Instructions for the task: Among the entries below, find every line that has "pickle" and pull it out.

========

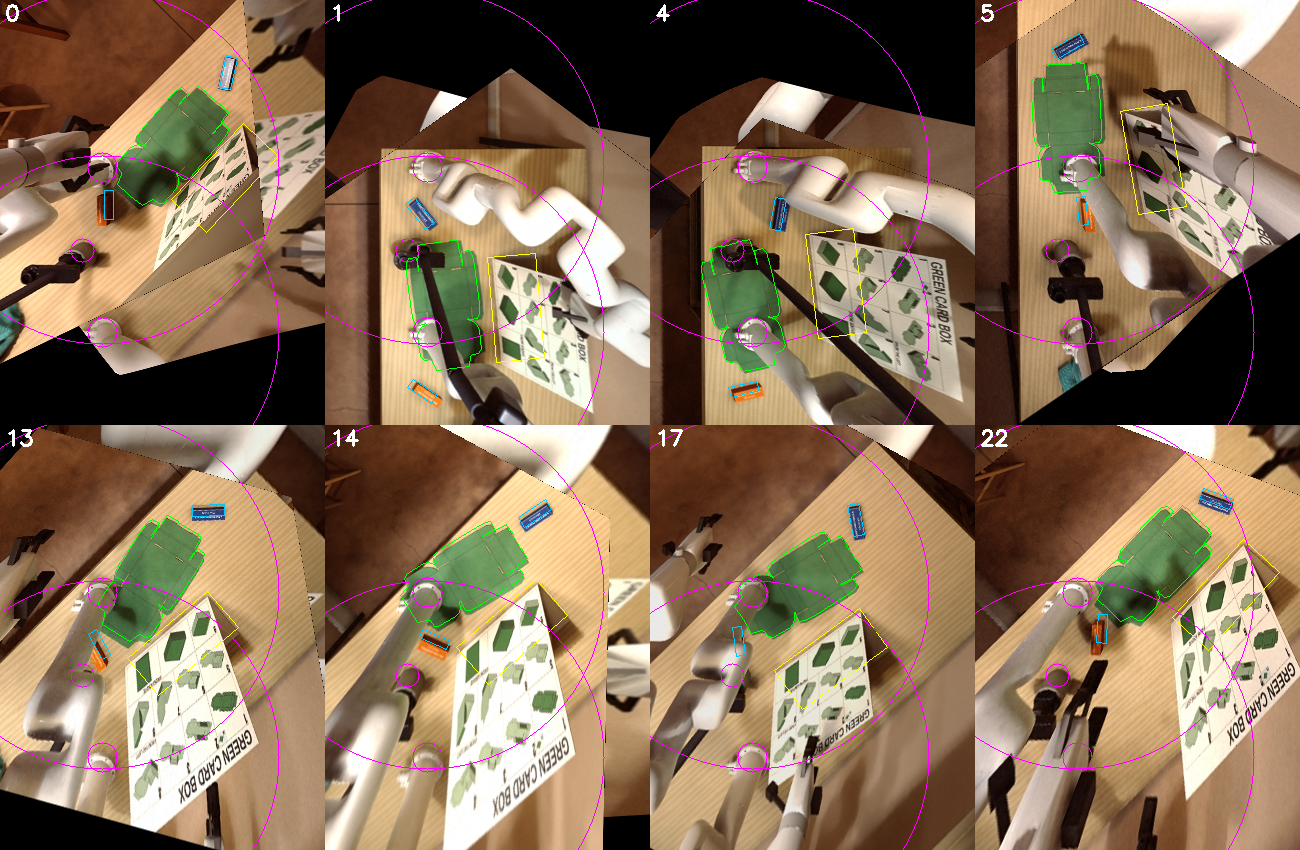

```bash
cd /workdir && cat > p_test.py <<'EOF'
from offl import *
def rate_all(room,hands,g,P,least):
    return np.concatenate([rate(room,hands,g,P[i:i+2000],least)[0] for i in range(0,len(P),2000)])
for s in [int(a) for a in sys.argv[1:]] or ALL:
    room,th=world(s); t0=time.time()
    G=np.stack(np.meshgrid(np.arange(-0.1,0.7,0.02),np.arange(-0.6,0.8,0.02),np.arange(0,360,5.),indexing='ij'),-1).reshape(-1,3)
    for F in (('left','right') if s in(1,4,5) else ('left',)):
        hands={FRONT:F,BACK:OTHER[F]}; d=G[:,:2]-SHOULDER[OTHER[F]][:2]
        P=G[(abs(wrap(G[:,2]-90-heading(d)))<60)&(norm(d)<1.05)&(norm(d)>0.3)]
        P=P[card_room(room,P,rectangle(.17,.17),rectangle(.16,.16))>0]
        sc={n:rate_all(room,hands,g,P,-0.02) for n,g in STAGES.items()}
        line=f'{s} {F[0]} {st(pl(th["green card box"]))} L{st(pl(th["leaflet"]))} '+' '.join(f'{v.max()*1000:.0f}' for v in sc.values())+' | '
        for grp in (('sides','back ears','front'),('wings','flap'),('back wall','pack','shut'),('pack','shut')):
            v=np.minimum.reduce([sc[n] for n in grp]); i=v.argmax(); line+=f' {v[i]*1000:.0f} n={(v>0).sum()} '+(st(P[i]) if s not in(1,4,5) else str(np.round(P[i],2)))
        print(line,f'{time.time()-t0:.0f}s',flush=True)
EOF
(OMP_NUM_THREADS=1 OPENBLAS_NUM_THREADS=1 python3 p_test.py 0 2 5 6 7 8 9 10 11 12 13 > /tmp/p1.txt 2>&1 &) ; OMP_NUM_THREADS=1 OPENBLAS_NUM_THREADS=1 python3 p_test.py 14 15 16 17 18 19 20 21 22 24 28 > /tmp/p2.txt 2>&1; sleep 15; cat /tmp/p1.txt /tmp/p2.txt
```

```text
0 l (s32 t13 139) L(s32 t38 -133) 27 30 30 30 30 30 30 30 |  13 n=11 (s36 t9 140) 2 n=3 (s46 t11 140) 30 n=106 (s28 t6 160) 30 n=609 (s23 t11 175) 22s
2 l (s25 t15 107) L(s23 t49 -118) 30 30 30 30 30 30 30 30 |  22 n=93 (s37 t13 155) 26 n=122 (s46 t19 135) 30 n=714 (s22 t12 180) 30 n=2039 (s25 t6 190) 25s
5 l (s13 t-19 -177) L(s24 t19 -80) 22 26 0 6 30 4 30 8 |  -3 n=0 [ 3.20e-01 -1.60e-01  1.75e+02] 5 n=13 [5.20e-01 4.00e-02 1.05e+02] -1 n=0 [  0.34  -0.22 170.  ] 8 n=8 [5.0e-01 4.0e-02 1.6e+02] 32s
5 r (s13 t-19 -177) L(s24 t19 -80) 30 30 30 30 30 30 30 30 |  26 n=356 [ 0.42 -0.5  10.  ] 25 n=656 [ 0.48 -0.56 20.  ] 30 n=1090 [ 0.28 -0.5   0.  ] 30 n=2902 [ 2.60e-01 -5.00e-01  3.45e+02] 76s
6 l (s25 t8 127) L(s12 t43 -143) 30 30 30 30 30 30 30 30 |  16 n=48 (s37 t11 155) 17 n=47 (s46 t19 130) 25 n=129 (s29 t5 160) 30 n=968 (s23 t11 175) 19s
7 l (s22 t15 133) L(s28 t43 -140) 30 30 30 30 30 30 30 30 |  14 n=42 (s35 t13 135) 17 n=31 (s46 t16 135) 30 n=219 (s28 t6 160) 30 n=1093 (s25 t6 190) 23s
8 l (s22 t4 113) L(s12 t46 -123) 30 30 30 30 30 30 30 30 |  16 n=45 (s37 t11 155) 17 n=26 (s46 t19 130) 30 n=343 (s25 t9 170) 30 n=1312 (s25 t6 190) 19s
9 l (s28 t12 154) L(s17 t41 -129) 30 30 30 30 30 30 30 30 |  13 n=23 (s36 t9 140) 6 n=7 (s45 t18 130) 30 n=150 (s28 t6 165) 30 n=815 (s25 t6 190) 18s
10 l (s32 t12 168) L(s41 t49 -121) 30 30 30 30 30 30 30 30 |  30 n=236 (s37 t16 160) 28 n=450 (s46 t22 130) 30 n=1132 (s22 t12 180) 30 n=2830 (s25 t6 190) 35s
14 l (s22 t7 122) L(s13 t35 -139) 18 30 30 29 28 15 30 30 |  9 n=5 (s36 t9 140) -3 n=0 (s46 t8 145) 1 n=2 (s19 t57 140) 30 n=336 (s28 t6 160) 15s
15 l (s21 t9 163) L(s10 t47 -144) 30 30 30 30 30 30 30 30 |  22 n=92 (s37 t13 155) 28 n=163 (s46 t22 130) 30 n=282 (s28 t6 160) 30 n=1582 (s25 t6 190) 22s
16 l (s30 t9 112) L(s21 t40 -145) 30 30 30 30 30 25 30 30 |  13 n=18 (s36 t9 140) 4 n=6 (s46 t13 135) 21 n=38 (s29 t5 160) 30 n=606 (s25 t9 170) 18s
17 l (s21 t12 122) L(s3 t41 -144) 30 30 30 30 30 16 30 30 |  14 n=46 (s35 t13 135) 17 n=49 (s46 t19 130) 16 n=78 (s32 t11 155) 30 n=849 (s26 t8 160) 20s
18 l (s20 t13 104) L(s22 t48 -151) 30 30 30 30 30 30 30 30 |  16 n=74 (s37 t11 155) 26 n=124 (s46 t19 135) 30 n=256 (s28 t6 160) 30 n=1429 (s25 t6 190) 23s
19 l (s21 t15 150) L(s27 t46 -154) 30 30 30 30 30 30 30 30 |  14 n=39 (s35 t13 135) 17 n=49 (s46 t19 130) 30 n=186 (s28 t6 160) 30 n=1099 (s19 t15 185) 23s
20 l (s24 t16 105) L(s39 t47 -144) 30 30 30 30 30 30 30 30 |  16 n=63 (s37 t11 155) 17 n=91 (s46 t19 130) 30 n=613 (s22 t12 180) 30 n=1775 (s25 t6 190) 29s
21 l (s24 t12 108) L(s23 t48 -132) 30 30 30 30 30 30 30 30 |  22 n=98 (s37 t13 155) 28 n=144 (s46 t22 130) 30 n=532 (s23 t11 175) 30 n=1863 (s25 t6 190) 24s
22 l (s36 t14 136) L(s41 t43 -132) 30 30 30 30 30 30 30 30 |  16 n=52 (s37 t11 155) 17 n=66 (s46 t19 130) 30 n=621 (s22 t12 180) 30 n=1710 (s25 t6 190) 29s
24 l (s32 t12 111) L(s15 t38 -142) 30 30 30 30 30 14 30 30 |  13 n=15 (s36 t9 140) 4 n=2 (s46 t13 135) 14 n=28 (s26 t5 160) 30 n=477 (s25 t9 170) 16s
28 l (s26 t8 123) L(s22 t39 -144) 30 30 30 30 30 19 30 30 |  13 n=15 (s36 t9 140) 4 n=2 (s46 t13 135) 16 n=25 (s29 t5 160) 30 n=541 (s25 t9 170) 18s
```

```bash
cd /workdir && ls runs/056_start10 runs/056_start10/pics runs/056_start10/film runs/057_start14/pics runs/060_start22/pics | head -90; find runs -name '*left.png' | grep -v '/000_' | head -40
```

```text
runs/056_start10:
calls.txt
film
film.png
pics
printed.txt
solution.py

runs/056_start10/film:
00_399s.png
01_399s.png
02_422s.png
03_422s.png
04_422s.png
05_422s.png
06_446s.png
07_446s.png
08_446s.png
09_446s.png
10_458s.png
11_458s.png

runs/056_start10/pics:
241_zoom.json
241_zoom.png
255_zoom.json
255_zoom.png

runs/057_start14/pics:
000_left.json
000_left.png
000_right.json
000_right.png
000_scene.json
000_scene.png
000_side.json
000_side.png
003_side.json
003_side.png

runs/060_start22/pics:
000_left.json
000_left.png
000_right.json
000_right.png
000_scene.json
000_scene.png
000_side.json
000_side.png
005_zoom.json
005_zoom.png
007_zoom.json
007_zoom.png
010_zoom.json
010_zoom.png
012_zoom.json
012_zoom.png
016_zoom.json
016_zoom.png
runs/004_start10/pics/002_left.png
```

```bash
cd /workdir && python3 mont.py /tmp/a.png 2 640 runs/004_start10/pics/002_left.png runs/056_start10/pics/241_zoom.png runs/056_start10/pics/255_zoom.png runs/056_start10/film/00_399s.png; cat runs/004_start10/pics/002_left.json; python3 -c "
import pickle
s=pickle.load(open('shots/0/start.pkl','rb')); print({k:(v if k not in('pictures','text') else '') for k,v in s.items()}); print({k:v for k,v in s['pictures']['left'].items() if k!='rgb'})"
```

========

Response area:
import pickle
s=pickle.load(open('shots/0/start.pkl','rb')); print({k:(v if k not in('pictures','text') else '') for k,v in s.items()}); print({k:v for k,v in s['pictures']['left'].items() if k!='rgb'})"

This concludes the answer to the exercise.